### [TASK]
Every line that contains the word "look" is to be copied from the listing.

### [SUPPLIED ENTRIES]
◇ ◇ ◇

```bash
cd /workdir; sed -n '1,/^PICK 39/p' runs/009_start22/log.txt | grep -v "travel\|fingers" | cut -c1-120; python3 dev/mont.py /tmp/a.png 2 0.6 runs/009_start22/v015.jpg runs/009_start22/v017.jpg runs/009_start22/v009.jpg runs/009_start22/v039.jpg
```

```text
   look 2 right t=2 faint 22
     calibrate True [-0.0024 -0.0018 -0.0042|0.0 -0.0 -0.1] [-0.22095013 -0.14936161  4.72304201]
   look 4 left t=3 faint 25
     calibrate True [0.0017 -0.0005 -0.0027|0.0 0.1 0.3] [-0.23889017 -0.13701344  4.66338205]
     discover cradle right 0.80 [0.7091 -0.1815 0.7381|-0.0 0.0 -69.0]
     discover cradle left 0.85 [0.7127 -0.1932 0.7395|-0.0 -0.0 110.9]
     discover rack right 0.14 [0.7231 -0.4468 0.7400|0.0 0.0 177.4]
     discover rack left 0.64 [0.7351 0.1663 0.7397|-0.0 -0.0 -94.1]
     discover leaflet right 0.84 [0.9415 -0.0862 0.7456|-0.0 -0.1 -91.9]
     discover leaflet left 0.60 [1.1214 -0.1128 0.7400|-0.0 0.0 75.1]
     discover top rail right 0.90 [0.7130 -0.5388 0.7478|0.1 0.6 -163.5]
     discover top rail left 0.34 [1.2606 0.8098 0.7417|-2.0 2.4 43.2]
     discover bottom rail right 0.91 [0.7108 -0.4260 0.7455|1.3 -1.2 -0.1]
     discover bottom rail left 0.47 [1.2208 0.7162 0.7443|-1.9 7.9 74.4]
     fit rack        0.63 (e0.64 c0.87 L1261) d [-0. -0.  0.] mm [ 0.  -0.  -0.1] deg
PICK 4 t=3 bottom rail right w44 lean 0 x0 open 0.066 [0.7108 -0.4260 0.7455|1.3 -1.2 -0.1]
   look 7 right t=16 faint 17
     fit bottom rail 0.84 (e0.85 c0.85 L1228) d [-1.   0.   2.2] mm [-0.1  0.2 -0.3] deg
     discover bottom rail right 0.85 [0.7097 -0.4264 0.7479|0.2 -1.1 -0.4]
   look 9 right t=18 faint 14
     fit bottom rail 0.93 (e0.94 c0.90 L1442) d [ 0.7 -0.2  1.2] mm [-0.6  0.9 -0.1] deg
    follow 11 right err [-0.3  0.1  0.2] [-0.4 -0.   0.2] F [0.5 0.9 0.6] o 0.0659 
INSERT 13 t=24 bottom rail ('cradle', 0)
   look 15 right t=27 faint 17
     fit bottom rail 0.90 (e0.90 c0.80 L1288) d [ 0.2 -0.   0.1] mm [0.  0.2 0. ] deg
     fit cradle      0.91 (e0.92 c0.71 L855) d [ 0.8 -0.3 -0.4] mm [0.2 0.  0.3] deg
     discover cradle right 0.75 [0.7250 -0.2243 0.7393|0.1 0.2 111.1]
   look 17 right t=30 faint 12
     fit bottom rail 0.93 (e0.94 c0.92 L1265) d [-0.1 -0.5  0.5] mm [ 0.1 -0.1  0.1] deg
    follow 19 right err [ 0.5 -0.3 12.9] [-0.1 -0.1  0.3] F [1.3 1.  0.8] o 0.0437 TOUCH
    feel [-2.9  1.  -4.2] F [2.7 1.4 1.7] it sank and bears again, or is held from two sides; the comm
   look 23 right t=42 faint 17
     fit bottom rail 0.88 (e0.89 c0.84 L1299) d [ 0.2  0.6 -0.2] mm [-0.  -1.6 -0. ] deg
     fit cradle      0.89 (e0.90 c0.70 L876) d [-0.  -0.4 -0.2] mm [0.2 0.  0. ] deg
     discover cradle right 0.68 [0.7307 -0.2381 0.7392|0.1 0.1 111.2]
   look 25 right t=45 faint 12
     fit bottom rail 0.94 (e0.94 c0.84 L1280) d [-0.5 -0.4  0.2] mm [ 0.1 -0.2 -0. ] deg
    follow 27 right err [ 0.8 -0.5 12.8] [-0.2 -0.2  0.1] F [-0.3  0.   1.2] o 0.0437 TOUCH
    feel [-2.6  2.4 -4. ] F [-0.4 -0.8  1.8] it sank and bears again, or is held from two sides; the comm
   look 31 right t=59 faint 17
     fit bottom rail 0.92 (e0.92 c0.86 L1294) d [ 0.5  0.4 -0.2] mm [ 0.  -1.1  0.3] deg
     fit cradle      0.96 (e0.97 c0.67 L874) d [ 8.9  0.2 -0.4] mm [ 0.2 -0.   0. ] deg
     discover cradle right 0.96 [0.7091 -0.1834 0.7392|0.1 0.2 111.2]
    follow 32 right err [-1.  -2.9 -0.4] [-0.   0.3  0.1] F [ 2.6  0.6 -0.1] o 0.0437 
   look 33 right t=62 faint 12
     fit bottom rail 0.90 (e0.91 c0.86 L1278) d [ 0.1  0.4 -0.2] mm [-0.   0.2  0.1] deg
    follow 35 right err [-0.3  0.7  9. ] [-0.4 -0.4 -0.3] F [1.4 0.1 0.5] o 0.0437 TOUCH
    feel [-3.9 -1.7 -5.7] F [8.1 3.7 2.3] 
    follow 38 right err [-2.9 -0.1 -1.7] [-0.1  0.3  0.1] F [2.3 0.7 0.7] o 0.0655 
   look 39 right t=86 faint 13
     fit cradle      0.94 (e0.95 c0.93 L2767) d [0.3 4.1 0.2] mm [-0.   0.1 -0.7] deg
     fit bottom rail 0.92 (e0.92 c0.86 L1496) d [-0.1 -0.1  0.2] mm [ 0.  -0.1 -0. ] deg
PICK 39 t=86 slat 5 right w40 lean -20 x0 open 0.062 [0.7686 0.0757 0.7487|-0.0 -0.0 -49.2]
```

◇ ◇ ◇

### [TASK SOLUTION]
   look 2 right t=2 faint 22
   look 4 left t=3 faint 25
   look 7 right t=16 faint 17
   look 9 right t=18 faint 14
   look 15 right t=27 faint 17
   look 17 right t=30 faint 12
   look 23 right t=42 faint 17
   look 25 right t=45 faint 12
   look 31 right t=59 faint 17
   look 33 right t=62 faint 12
   look 39 right t=86 faint 13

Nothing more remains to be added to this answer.